Dos R$ 710 milhões em contratos firmados com 19 órgãos da atual gestão até abril passado, R$ 629 milhões, quase 90%, estão sob o guarda-chuva de ministros e dirigentes petistas. No governo Bolsonaro, por outro lado, a OEI fechou R$ 78,9 milhões em contratos.
OEI ofereceu cargo a Janja
No início de 2023, o governo Lula articulou a nomeação de Janja para um cargo na OEI. Em abril daquele ano, a entidade anunciou a criação da Rede Ibero-Americana para a Inclusão e a Igualdade, que seria coordenada pela primeira-dama brasileira.
A socióloga participou da cerimônia na sede da organização, na Espanha, e posou para foto ao lado do secretário-geral da entidade, Mariano Jabonero, mas nunca desempenhou efetivamente qualquer papel no cargo, devido a um recuo do governo.

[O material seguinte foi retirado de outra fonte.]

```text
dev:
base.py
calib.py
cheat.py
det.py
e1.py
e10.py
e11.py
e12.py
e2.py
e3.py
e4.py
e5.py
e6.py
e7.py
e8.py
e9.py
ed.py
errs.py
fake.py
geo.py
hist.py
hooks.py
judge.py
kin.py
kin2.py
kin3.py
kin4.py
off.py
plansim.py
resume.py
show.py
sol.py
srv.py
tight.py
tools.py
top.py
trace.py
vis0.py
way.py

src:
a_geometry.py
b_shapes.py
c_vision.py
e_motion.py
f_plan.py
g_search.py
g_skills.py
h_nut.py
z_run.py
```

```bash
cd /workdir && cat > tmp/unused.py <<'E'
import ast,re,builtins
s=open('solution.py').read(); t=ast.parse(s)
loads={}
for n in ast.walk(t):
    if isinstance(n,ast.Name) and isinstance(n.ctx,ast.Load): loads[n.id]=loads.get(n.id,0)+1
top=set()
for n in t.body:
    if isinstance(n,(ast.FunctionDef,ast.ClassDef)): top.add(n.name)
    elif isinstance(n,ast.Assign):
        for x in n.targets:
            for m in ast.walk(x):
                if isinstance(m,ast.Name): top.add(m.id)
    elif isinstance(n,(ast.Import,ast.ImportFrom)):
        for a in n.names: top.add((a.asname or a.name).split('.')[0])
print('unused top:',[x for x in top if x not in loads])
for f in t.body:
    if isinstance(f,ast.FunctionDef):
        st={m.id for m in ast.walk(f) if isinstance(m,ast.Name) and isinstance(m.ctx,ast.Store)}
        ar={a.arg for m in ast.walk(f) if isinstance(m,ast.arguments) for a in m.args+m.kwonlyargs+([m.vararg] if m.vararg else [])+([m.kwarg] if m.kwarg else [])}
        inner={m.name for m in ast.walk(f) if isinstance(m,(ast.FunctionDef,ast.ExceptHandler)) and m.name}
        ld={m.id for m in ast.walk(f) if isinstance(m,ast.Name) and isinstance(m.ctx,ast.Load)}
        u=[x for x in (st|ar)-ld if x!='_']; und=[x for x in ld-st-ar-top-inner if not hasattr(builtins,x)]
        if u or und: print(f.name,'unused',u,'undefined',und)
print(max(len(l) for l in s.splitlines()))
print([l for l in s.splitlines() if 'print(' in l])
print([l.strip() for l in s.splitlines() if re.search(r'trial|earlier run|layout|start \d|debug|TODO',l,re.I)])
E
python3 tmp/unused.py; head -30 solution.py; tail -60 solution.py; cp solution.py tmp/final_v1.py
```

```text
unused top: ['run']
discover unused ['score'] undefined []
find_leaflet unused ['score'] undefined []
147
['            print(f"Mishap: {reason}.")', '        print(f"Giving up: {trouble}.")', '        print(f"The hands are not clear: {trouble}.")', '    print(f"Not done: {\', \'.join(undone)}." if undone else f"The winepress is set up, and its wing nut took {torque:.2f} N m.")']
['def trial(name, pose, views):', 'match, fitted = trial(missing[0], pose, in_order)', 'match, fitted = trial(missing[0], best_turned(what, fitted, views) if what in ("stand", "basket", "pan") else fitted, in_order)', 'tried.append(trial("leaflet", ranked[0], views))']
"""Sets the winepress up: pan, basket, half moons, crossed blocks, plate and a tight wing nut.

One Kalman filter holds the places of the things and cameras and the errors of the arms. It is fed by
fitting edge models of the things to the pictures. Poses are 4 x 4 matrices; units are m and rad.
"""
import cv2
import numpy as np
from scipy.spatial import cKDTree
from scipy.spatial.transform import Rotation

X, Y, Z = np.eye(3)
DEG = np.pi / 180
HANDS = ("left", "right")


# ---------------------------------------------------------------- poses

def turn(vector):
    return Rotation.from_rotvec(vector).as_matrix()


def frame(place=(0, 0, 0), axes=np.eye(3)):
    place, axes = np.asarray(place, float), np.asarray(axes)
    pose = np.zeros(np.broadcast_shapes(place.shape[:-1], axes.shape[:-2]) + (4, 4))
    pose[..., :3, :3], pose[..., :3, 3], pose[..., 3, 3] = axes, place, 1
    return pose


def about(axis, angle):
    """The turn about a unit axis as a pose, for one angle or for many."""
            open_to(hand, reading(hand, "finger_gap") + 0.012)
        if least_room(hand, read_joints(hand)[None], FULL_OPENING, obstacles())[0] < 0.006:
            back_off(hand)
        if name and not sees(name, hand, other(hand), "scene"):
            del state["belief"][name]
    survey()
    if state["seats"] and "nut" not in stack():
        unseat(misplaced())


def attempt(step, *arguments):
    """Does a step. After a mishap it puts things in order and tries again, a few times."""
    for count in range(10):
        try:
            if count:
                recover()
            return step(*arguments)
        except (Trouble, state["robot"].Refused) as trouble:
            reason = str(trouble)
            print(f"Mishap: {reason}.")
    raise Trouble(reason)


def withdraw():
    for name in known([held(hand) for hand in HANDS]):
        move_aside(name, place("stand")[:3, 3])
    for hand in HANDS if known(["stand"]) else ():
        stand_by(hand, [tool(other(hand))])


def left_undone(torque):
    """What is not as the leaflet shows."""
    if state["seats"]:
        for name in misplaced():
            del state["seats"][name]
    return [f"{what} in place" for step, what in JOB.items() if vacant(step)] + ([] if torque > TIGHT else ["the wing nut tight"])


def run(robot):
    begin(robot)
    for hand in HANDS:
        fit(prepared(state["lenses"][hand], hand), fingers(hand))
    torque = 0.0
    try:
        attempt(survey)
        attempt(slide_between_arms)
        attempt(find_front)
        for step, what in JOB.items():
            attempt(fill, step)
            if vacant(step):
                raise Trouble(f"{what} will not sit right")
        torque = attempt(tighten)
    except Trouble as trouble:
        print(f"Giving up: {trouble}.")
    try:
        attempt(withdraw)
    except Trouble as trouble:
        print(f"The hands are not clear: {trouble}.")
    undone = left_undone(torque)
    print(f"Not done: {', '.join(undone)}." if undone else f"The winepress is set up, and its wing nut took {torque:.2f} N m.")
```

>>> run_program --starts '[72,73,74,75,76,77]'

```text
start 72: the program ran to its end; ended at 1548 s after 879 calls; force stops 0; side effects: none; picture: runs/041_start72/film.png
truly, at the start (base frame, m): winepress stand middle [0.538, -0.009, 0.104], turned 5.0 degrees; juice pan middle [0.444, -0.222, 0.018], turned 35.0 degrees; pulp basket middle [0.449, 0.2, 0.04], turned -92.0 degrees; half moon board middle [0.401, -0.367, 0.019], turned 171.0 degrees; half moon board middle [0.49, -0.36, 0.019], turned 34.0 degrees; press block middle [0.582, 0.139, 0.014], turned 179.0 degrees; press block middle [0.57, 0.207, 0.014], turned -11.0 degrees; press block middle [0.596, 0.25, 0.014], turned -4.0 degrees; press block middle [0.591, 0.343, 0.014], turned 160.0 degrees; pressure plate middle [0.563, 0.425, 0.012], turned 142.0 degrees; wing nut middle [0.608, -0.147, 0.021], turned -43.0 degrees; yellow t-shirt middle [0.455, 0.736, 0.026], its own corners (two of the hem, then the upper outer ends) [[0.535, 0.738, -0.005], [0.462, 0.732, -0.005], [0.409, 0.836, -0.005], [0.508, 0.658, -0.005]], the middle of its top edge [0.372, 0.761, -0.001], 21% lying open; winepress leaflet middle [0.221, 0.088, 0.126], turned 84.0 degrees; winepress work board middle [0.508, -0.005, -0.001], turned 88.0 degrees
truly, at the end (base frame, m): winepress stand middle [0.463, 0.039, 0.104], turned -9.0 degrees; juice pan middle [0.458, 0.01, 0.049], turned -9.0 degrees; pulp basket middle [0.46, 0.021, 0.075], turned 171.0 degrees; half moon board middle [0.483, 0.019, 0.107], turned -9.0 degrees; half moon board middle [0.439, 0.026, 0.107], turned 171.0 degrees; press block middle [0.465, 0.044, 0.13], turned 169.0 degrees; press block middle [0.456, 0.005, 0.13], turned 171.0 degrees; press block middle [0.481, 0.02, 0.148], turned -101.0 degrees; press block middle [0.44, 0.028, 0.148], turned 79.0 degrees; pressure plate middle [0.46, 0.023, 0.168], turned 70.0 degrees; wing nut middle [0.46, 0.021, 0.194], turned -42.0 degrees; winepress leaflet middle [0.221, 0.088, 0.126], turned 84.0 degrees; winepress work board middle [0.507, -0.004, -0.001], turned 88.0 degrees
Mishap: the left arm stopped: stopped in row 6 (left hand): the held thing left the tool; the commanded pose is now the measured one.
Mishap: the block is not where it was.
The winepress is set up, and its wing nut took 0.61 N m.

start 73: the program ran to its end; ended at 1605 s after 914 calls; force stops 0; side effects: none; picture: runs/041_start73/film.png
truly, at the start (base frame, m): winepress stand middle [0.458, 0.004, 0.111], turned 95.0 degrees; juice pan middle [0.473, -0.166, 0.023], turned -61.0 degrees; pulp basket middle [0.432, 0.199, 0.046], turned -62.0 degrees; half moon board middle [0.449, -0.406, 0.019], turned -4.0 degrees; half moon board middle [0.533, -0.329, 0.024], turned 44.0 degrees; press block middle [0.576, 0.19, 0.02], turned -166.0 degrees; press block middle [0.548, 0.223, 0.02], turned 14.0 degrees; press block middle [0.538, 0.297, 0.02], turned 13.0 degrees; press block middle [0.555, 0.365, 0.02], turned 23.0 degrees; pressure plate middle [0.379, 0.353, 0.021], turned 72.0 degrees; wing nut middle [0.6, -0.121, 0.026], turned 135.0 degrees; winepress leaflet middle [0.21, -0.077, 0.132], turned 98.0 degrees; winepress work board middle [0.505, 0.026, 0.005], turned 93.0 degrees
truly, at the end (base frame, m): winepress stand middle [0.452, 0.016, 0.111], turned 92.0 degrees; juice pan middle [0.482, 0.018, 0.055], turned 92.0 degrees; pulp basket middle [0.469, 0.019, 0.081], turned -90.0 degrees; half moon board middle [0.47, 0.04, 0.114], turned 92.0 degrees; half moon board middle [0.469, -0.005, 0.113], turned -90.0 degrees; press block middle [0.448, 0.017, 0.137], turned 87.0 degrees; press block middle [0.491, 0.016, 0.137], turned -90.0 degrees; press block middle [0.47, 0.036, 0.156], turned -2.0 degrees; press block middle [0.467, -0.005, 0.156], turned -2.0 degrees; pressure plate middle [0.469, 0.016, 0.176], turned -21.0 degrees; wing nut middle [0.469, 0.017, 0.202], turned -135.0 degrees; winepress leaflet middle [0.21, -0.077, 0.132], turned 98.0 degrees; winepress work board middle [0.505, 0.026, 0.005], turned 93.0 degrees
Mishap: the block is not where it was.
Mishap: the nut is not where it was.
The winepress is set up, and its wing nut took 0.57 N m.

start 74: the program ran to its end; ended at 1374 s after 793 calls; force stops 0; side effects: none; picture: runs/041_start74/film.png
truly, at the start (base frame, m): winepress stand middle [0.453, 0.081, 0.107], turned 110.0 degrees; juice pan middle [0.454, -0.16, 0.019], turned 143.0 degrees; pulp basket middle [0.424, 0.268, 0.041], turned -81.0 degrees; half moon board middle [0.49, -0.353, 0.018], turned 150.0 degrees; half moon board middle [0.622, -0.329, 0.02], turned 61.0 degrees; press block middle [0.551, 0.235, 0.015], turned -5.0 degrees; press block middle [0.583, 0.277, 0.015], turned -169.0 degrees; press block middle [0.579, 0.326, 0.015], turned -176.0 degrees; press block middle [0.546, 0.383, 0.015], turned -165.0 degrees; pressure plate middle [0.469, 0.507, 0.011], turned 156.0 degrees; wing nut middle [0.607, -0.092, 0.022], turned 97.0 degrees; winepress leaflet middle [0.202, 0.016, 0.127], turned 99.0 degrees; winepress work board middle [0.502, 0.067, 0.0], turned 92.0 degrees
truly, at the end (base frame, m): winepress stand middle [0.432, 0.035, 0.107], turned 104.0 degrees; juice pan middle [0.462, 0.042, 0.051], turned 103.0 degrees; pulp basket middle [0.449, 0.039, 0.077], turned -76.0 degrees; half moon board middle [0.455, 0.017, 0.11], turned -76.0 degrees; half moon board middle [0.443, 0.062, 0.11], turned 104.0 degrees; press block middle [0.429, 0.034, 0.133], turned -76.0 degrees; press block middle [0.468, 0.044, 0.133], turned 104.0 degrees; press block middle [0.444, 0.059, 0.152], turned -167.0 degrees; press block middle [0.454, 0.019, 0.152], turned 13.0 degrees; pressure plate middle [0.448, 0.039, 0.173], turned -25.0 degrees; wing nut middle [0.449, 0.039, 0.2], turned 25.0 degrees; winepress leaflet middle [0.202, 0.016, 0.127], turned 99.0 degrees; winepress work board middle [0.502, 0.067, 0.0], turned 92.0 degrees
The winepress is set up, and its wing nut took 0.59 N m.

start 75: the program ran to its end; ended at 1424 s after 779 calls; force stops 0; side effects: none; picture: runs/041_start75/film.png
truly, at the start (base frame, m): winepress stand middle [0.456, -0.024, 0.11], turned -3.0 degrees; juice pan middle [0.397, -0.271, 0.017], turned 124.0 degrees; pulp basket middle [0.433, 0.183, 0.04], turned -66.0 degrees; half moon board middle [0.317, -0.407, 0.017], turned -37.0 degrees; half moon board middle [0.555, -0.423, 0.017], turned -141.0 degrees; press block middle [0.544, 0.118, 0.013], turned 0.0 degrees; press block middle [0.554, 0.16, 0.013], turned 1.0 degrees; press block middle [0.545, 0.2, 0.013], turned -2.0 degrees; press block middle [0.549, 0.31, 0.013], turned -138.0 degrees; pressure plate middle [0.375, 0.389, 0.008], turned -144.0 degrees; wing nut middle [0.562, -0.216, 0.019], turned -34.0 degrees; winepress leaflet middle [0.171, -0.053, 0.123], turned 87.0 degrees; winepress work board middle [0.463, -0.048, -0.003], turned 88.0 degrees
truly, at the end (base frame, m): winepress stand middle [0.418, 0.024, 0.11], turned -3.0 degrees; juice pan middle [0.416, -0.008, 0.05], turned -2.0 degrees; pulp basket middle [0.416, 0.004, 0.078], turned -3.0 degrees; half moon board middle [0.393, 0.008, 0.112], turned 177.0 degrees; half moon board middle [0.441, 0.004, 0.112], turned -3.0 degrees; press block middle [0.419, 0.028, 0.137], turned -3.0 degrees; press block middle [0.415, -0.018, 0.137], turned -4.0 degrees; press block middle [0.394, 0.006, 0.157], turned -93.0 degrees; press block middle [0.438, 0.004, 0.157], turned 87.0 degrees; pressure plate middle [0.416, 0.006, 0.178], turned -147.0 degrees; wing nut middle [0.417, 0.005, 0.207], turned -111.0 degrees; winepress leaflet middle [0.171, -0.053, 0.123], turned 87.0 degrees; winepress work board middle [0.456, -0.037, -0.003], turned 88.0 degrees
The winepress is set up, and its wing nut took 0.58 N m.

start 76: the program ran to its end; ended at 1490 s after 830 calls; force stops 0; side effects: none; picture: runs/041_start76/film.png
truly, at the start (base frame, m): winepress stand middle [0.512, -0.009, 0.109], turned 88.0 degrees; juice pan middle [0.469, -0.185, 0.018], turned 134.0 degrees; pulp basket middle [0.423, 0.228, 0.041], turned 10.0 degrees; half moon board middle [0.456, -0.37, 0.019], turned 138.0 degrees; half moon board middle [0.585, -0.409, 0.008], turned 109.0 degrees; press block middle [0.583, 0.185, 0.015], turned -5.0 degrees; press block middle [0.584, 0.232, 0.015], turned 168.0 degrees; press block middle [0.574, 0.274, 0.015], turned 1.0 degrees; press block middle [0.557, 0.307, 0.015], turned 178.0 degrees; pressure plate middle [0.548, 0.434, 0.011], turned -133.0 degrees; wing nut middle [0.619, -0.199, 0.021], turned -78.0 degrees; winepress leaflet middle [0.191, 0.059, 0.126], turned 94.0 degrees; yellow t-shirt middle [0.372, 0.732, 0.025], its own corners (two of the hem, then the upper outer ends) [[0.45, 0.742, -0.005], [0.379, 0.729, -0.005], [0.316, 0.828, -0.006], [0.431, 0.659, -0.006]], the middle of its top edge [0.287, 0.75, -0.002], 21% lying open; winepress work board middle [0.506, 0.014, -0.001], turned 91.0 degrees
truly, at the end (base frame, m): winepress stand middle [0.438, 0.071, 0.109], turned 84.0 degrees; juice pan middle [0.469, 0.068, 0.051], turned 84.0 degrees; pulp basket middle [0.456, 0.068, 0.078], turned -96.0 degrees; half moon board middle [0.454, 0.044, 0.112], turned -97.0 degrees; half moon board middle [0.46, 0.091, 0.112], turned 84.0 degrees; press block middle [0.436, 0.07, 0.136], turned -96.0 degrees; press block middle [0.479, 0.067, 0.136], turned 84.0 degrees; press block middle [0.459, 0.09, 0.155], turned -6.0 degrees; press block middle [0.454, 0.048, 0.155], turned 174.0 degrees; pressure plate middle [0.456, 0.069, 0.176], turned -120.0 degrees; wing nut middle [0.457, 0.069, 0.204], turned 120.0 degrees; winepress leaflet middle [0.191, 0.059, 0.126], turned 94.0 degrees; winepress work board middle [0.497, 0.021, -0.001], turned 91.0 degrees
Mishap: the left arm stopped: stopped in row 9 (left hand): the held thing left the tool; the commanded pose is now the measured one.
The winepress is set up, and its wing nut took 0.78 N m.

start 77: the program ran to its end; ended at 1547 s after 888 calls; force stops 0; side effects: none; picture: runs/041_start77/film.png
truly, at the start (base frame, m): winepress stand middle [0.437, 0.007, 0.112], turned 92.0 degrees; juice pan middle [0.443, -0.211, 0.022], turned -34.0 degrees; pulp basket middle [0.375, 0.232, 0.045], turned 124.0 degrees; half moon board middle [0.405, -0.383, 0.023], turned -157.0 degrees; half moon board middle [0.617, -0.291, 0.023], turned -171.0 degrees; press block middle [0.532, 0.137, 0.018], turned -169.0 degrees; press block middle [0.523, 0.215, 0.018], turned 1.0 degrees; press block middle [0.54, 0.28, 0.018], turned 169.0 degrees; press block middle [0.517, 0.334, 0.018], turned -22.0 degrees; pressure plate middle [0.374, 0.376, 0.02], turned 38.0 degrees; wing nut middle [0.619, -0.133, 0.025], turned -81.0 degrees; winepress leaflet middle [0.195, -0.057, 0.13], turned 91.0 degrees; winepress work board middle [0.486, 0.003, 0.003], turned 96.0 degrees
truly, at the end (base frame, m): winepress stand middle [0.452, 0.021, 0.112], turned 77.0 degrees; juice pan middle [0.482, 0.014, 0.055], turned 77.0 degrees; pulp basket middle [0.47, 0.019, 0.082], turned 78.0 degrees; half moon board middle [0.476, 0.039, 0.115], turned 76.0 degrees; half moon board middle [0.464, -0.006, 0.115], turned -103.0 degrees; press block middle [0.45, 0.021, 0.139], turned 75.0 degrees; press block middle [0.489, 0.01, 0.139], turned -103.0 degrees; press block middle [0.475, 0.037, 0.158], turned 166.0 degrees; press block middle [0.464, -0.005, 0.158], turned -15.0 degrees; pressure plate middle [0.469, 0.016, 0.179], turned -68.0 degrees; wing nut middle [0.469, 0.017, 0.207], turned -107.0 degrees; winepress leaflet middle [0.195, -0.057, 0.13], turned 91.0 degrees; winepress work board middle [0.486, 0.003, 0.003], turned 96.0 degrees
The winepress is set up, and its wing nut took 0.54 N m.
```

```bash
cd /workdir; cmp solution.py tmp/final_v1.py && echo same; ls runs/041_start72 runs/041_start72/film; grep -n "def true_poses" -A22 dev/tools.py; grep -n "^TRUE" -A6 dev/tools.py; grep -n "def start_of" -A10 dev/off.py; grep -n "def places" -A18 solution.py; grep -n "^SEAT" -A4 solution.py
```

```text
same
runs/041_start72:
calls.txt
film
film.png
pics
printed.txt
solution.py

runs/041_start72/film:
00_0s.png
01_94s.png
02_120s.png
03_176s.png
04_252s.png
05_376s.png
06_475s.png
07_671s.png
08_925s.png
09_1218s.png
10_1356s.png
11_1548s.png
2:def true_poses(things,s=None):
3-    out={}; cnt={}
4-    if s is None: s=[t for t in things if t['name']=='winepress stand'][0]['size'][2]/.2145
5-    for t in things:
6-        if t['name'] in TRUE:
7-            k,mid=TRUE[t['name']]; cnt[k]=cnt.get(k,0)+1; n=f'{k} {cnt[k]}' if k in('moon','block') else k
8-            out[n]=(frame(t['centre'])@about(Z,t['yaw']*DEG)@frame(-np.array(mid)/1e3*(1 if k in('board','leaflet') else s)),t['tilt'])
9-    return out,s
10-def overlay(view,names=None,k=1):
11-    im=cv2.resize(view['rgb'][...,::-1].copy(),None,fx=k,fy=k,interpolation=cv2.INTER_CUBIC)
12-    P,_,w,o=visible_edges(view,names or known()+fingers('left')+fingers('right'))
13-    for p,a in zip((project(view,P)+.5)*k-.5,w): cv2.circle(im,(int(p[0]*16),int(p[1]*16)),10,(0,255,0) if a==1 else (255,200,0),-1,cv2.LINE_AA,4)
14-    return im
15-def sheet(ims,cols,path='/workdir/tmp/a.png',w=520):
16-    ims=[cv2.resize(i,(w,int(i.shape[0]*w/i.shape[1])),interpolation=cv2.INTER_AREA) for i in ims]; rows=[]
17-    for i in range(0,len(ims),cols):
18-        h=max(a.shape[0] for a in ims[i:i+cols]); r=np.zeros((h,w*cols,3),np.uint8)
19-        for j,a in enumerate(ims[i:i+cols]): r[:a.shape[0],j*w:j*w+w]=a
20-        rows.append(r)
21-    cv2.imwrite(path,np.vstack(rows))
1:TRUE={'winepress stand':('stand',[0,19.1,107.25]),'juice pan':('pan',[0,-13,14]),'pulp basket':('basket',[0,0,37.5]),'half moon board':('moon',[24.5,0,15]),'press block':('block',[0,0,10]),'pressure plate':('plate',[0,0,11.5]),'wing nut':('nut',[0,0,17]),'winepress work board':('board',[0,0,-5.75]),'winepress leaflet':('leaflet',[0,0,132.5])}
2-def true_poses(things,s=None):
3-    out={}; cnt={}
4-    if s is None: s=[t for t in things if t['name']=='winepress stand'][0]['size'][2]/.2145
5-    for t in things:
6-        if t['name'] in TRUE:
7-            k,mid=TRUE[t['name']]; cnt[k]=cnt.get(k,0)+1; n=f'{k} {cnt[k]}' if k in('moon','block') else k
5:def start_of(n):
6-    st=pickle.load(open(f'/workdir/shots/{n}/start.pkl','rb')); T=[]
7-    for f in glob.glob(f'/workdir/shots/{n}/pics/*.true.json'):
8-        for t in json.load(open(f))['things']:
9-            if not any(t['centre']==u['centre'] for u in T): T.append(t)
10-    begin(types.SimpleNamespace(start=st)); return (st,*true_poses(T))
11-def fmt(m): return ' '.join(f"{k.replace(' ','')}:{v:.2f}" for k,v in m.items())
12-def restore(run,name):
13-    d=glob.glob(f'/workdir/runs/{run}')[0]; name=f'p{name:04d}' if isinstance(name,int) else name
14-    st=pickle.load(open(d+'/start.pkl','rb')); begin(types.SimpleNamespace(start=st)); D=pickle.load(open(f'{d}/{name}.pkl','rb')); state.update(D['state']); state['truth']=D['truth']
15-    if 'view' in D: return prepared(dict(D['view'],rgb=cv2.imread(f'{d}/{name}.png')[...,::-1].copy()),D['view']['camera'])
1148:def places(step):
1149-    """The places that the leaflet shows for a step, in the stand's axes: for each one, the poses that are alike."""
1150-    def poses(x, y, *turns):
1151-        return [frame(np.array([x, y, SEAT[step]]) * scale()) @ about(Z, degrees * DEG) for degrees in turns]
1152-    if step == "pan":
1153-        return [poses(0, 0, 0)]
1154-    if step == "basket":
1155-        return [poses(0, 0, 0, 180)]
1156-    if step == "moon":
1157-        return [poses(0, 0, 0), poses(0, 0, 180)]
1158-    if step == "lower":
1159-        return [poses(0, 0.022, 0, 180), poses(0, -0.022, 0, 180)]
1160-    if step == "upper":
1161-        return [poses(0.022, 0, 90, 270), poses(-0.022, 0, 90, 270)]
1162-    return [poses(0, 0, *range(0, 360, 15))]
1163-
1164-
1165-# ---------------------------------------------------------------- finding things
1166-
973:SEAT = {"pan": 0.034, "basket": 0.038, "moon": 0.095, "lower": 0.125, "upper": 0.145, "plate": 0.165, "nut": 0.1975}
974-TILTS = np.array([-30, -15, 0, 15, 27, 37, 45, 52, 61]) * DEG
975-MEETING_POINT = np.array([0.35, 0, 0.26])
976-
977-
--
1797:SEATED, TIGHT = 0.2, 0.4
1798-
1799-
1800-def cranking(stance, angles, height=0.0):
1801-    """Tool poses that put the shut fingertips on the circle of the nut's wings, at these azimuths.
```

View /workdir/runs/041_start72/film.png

Leia o comunicado da Casa Civil
“A equipe responsável pela logística da Conferência, em parceria com a UNFCCC e com as empresas responsáveis pela prestação do serviço, monitoram eventuais falhas que, em regra, estão sendo rapidamente saneadas. Da mesma forma, os fornecedores estão sendo notificados a atuar tempestivamente sobre problemas identificados e, em casos específicos, a adotar, às suas custas, medidas compensatórias. Eventuais descumprimentos contratuais, caso identificados, serão tratados na forma prevista nos procedimentos aplicáveis, podendo, inclusive, serem objeto de aplicação de sanções.”
Leia o comunicado da OEI
“Com relação ao incidente ocorrido em 20/11 na Zona Azul da COP30, em Belém, onde um incêndio atingiu um dos pavilhões, a OEI informa que acompanha a apuração desde os primeiros momentos e aguarda o resultado oficial das autoridades responsáveis, que determinará as causas do ocorrido. O fogo foi controlado em apenas seis minutos pelo Corpo de Bombeiros, com a imediata adoção dos protocolos de segurança, e em cerca de seis horas as atividades já estavam totalmente normalizadas. A rápida resposta ao incidente demonstra a eficiência da organização e a capacidade operacional estruturada para um evento desta magnitude. A OEI reafirma que a COP30 tem sido uma edição histórica, registrando recordes de delegações e em número de visitantes (quase 260 mil apenas na Green Zone), o que representa mais que o dobro em relação à conferência anterior.”